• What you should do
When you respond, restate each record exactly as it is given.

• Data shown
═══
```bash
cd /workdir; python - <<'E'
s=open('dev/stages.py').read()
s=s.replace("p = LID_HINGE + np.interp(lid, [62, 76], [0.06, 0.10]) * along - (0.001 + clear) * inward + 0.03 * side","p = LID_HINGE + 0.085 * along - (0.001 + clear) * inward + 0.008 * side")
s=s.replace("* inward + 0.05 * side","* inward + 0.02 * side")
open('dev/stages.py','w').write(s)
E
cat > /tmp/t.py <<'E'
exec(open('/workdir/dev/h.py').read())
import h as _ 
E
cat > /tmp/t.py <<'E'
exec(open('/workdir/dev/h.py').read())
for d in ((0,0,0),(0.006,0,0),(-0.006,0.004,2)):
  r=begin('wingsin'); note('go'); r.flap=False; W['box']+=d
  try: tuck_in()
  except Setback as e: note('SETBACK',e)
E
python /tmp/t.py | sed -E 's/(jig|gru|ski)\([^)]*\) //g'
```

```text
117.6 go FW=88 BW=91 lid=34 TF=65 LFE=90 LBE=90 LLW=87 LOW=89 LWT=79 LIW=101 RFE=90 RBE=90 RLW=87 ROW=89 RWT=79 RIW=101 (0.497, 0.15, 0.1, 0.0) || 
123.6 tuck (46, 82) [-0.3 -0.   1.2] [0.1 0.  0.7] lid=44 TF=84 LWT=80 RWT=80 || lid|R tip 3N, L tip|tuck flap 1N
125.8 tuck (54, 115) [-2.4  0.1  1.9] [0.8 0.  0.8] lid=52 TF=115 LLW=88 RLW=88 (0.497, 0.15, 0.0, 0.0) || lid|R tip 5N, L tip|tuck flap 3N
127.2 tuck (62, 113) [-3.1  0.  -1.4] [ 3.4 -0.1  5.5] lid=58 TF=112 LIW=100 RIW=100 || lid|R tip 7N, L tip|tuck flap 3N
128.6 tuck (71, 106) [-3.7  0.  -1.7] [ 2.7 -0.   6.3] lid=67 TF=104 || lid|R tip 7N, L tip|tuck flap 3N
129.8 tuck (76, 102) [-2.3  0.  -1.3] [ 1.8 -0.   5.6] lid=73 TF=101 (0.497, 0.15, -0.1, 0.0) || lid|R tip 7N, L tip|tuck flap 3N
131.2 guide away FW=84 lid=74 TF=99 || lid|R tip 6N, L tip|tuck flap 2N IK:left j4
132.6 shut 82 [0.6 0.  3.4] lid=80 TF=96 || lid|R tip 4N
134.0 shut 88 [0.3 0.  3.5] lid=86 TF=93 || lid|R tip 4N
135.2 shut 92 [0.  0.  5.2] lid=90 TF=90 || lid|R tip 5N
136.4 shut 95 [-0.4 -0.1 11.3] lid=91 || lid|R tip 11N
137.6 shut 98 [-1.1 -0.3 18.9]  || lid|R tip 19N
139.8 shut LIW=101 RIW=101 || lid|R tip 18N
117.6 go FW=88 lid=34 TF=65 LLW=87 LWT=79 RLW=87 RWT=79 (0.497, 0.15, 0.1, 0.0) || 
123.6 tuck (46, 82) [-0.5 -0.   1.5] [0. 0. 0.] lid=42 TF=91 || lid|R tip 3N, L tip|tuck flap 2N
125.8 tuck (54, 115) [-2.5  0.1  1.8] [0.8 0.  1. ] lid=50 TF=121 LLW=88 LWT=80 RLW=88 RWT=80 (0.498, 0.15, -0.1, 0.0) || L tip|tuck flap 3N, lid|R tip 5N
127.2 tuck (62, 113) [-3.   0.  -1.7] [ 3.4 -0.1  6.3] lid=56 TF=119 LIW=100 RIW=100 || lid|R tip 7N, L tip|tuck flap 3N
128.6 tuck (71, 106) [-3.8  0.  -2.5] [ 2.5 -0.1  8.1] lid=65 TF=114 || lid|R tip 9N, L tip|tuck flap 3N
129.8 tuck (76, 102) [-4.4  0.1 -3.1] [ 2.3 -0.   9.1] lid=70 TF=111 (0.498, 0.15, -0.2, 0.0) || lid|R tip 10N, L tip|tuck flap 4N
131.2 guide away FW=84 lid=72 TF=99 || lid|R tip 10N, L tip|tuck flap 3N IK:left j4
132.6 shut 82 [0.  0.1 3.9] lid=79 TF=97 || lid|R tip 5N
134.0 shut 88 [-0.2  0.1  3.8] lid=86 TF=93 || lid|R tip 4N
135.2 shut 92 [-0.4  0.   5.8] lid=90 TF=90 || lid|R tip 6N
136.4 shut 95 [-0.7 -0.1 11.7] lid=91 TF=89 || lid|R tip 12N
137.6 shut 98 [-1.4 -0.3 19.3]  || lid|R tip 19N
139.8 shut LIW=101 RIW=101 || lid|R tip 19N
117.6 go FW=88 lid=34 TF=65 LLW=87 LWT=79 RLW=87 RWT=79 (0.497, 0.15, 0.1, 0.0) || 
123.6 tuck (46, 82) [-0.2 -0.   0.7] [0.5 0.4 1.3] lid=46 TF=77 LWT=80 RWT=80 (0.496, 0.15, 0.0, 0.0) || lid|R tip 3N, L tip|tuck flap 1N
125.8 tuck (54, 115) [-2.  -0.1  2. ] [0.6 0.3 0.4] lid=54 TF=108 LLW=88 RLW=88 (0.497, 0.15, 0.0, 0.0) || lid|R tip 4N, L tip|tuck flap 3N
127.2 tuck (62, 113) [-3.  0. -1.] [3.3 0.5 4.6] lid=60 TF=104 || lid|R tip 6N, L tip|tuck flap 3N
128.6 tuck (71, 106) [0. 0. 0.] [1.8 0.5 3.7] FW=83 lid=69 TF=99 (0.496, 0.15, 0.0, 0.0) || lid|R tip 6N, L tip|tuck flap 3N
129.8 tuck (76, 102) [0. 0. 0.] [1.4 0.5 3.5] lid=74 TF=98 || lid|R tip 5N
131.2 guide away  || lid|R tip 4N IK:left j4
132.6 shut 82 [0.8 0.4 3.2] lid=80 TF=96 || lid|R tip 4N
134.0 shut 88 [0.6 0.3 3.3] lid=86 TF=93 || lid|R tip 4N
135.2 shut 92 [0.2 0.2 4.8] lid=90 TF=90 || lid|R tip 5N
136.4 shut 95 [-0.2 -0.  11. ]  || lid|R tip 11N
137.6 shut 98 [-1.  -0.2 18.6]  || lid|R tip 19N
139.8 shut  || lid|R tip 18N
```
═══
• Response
```bash
cd /workdir; python - <<'E'
s=open('dev/stages.py').read()
s=s.replace("p = LID_HINGE + np.interp(lid, [62, 76], [0.06, 0.10]) * along - (0.001 + clear) * inward + 0.03 * side","p = LID_HINGE + 0.085 * along - (0.001 + clear) * inward + 0.008 * side")
s=s.replace("* inward + 0.05 * side","* inward + 0.02 * side")
open('dev/stages.py','w').write(s)
E
cat > /tmp/t.py <<'E'
exec(open('/workdir/dev/h.py').read())
import h as _ 
E
cat > /tmp/t.py <<'E'
exec(open('/workdir/dev/h.py').read())
for d in ((0,0,0),(0.006,0,0),(-0.006,0.004,2)):
  r=begin('wingsin'); note('go'); r.flap=False; W['box']+=d
  try: tuck_in()
  except Setback as e: note('SETBACK',e)
E
python /tmp/t.py | sed -E 's/(jig|gru|ski)\([^)]*\) //g'
```

```text
117.6 go FW=88 BW=91 lid=34 TF=65 LFE=90 LBE=90 LLW=87 LOW=89 LWT=79 LIW=101 RFE=90 RBE=90 RLW=87 ROW=89 RWT=79 RIW=101 (0.497, 0.15, 0.1, 0.0) || 
123.6 tuck (46, 82) [-0.3 -0.   1.2] [0.1 0.  0.7] lid=44 TF=84 LWT=80 RWT=80 || lid|R tip 3N, L tip|tuck flap 1N
125.8 tuck (54, 115) [-2.4  0.1  1.9] [0.8 0.  0.8] lid=52 TF=115 LLW=88 RLW=88 (0.497, 0.15, 0.0, 0.0) || lid|R tip 5N, L tip|tuck flap 3N
127.2 tuck (62, 113) [-3.1  0.  -1.4] [ 3.4 -0.1  5.5] lid=58 TF=112 LIW=100 RIW=100 || lid|R tip 7N, L tip|tuck flap 3N
128.6 tuck (71, 106) [-3.7  0.  -1.7] [ 2.7 -0.   6.3] lid=67 TF=104 || lid|R tip 7N, L tip|tuck flap 3N
129.8 tuck (76, 102) [-2.3  0.  -1.3] [ 1.8 -0.   5.6] lid=73 TF=101 (0.497, 0.15, -0.1, 0.0) || lid|R tip 7N, L tip|tuck flap 3N
131.2 guide away FW=84 lid=74 TF=99 || lid|R tip 6N, L tip|tuck flap 2N IK:left j4
132.6 shut 82 [0.6 0.  3.4] lid=80 TF=96 || lid|R tip 4N
134.0 shut 88 [0.3 0.  3.5] lid=86 TF=93 || lid|R tip 4N
135.2 shut 92 [0.  0.  5.2] lid=90 TF=90 || lid|R tip 5N
136.4 shut 95 [-0.4 -0.1 11.3] lid=91 || lid|R tip 11N
137.6 shut 98 [-1.1 -0.3 18.9]  || lid|R tip 19N
139.8 shut LIW=101 RIW=101 || lid|R tip 18N
117.6 go FW=88 lid=34 TF=65 LLW=87 LWT=79 RLW=87 RWT=79 (0.497, 0.15, 0.1, 0.0) || 
123.6 tuck (46, 82) [-0.5 -0.   1.5] [0. 0. 0.] lid=42 TF=91 || lid|R tip 3N, L tip|tuck flap 2N
125.8 tuck (54, 115) [-2.5  0.1  1.8] [0.8 0.  1. ] lid=50 TF=121 LLW=88 LWT=80 RLW=88 RWT=80 (0.498, 0.15, -0.1, 0.0) || L tip|tuck flap 3N, lid|R tip 5N
127.2 tuck (62, 113) [-3.   0.  -1.7] [ 3.4 -0.1  6.3] lid=56 TF=119 LIW=100 RIW=100 || lid|R tip 7N, L tip|tuck flap 3N
128.6 tuck (71, 106) [-3.8  0.  -2.5] [ 2.5 -0.1  8.1] lid=65 TF=114 || lid|R tip 9N, L tip|tuck flap 3N
129.8 tuck (76, 102) [-4.4  0.1 -3.1] [ 2.3 -0.   9.1] lid=70 TF=111 (0.498, 0.15, -0.2, 0.0) || lid|R tip 10N, L tip|tuck flap 4N
131.2 guide away FW=84 lid=72 TF=99 || lid|R tip 10N, L tip|tuck flap 3N IK:left j4
132.6 shut 82 [0.  0.1 3.9] lid=79 TF=97 || lid|R tip 5N
134.0 shut 88 [-0.2  0.1  3.8] lid=86 TF=93 || lid|R tip 4N
135.2 shut 92 [-0.4  0.   5.8] lid=90 TF=90 || lid|R tip 6N
136.4 shut 95 [-0.7 -0.1 11.7] lid=91 TF=89 || lid|R tip 12N
137.6 shut 98 [-1.4 -0.3 19.3]  || lid|R tip 19N
139.8 shut LIW=101 RIW=101 || lid|R tip 19N
117.6 go FW=88 lid=34 TF=65 LLW=87 LWT=79 RLW=87 RWT=79 (0.497, 0.15, 0.1, 0.0) || 
123.6 tuck (46, 82) [-0.2 -0.   0.7] [0.5 0.4 1.3] lid=46 TF=77 LWT=80 RWT=80 (0.496, 0.15, 0.0, 0.0) || lid|R tip 3N, L tip|tuck flap 1N
125.8 tuck (54, 115) [-2.  -0.1  2. ] [0.6 0.3 0.4] lid=54 TF=108 LLW=88 RLW=88 (0.497, 0.15, 0.0, 0.0) || lid|R tip 4N, L tip|tuck flap 3N
127.2 tuck (62, 113) [-3.  0. -1.] [3.3 0.5 4.6] lid=60 TF=104 || lid|R tip 6N, L tip|tuck flap 3N
128.6 tuck (71, 106) [0. 0. 0.] [1.8 0.5 3.7] FW=83 lid=69 TF=99 (0.496, 0.15, 0.0, 0.0) || lid|R tip 6N, L tip|tuck flap 3N
129.8 tuck (76, 102) [0. 0. 0.] [1.4 0.5 3.5] lid=74 TF=98 || lid|R tip 5N
131.2 guide away  || lid|R tip 4N IK:left j4
132.6 shut 82 [0.8 0.4 3.2] lid=80 TF=96 || lid|R tip 4N
134.0 shut 88 [0.6 0.3 3.3] lid=86 TF=93 || lid|R tip 4N
135.2 shut 92 [0.2 0.2 4.8] lid=90 TF=90 || lid|R tip 5N
136.4 shut 95 [-0.2 -0.  11. ]  || lid|R tip 11N
137.6 shut 98 [-1.  -0.2 18.6]  || lid|R tip 19N
139.8 shut  || lid|R tip 18N
```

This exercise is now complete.